Voyons comment cela se manifeste.

Extraits de l'oeuvre "Peter Pan" de Barrie :

"Quand à Peter, à plusieurs reprises, il semblait les avoir oubliés. Wendy en était certaine. Une fois, elle
avait même dû lui rappeler son nom.
"C'est moi, Wendy, avait-elle crié angoissée.
-Wendy, répondit-il désolé, si jamais tu vois que je t'oublie, répète-moi ton nom sans arrêt et je te 
reconnaîtrai." (ch. IV, 95)

"Souvent, Peter sortait seul. A son retour, il était impossible de savoir s'il avait eu une aventure ou non. 
Il pouvait l'avoir si complètement oubliée qu'il n'en soufflait pas un mot. Et si vous sortiez à ce 
moment-là, vous trébuchiez sur le cadavre; et vice versa, il vous racontait une histoire à n'en plus finir 
et vous ne trouviez pas de cadavre." (ch.VII, 105)

Peter peut être amnésique. Il a de gros problèmes de mémoire, ou plutôt il ne fixe rien dans sa mémoire 
à cause de gros problèmes de concentration. 
Cela est dû à l'état de choc dans lequel il vit.

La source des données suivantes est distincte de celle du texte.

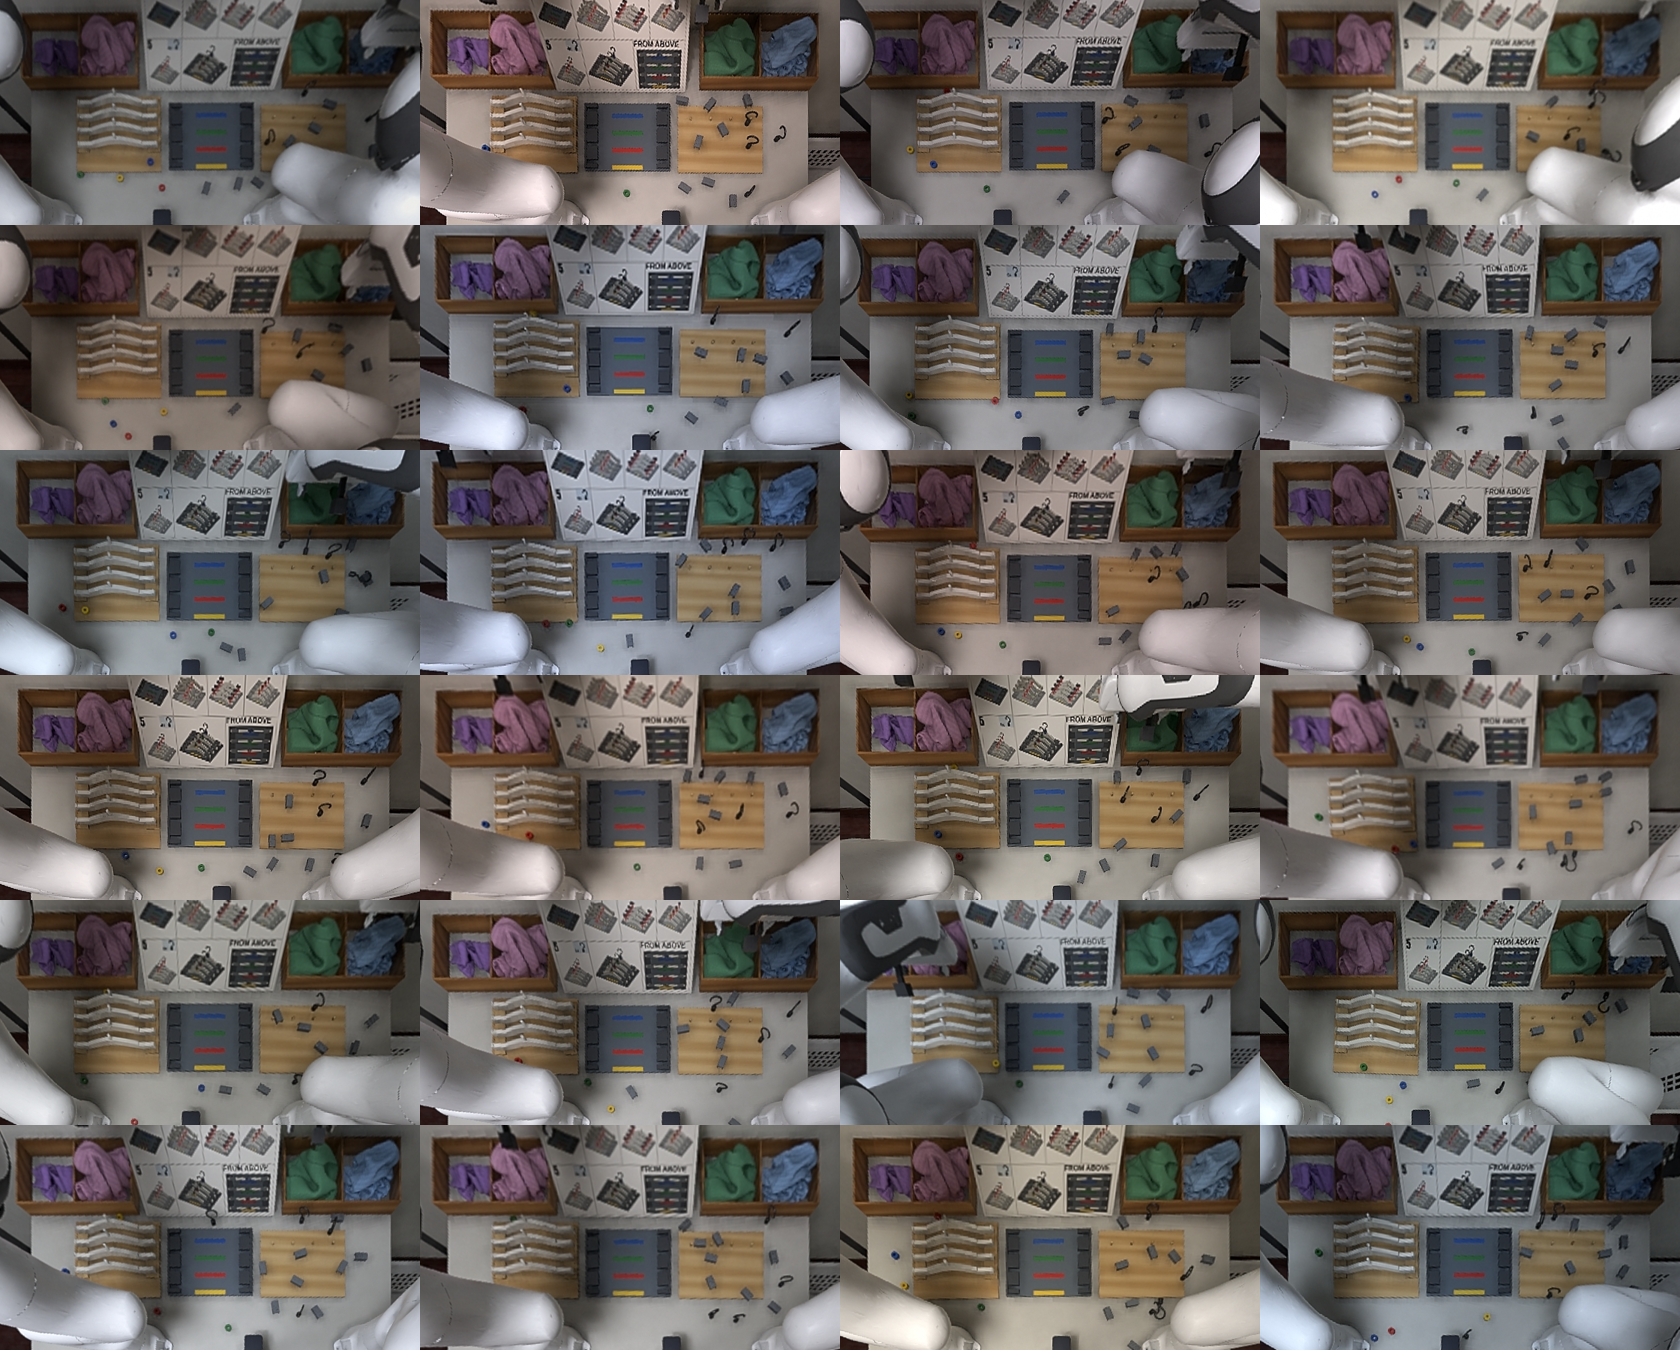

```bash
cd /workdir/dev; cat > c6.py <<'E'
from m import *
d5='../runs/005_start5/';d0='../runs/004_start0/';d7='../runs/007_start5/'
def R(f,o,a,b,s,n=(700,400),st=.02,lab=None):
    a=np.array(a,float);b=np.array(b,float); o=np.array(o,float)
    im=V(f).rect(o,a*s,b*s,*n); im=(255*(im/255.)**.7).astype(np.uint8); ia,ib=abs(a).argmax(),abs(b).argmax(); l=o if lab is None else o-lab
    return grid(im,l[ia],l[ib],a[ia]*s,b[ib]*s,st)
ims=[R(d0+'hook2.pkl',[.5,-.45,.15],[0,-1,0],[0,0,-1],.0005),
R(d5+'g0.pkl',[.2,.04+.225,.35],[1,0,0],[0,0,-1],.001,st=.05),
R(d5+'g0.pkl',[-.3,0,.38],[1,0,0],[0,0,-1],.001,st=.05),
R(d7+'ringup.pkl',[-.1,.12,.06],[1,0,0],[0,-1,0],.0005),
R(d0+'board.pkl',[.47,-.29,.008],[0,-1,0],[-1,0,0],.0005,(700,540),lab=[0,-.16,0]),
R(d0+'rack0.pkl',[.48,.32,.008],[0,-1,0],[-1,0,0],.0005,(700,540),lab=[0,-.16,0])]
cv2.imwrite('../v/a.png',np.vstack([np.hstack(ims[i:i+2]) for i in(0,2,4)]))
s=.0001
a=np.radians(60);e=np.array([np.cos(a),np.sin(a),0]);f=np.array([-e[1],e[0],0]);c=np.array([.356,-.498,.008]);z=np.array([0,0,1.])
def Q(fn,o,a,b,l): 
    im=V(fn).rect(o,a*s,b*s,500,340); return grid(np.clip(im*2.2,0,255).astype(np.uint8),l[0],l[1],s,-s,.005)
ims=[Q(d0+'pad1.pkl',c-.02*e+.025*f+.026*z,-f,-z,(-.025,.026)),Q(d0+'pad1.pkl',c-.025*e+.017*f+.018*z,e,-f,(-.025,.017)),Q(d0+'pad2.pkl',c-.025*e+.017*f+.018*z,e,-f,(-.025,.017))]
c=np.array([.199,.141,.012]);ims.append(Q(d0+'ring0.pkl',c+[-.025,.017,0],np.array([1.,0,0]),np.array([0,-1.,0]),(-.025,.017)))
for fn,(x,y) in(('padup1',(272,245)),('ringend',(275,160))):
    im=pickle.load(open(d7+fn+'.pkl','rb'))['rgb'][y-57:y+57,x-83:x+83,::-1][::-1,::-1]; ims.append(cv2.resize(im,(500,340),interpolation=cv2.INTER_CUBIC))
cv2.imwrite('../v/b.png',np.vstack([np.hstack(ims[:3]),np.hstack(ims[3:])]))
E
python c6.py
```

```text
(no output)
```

"...Auncun enfant ne guérit jamais de cette première trahison. Aucun hormis Peter qui en faisait 
souvent l'expérience mais oubliait toujours. Je suppose que c'est cela qui le distinguait vraiment des 
autres.
Aussi, en ce moment, tout se passait comme s'il en était à sa première expérience : il restait là, les yeux
écarquillés, incapable de se défendre. A deux reprises la main de fer le griffa." 
(ch. VIII, 375)

"Elle (Wendy) avait espéré qu'ils frissonneraient ensemble au souvenir du bon vieux temps, mais de 
nouvelles aventures avaient chassé les anciennes de son esprit.
"Qui est le capitaine Crochet? demanda-t-il avec curiosité quand elle lui parla de l'ex-ennemi numéro 
un.
-Comment! s'étonna-t-elle. Tu ne te souviens donc pas comment tu l'as tué et nous as sauvé la vie?
-Je les oublie dès que je les ai tués", avoua-t-il avec insouciance.
Quand, sans trop y croire, elle demanda si la fée Clo serait heureuse de la revoir, il répondit :
"Qui est la fée Clo?
-Peter!" dit-elle scandalisée.
Mais elle eut beau lui expliquer, il avait tout oublié." (ch. XVII, 170)

"Wendy eut encore le chagrin de découvrir que pour Peter, l'an passé était plus proche qu'hier. Cette 
année lui avait semblé si longue, à elle. Mais il était plus séduisant que jamais et le nettoyage de la hutte
dans les arbres se déroula délicieusement." (ch. XVII, 186)   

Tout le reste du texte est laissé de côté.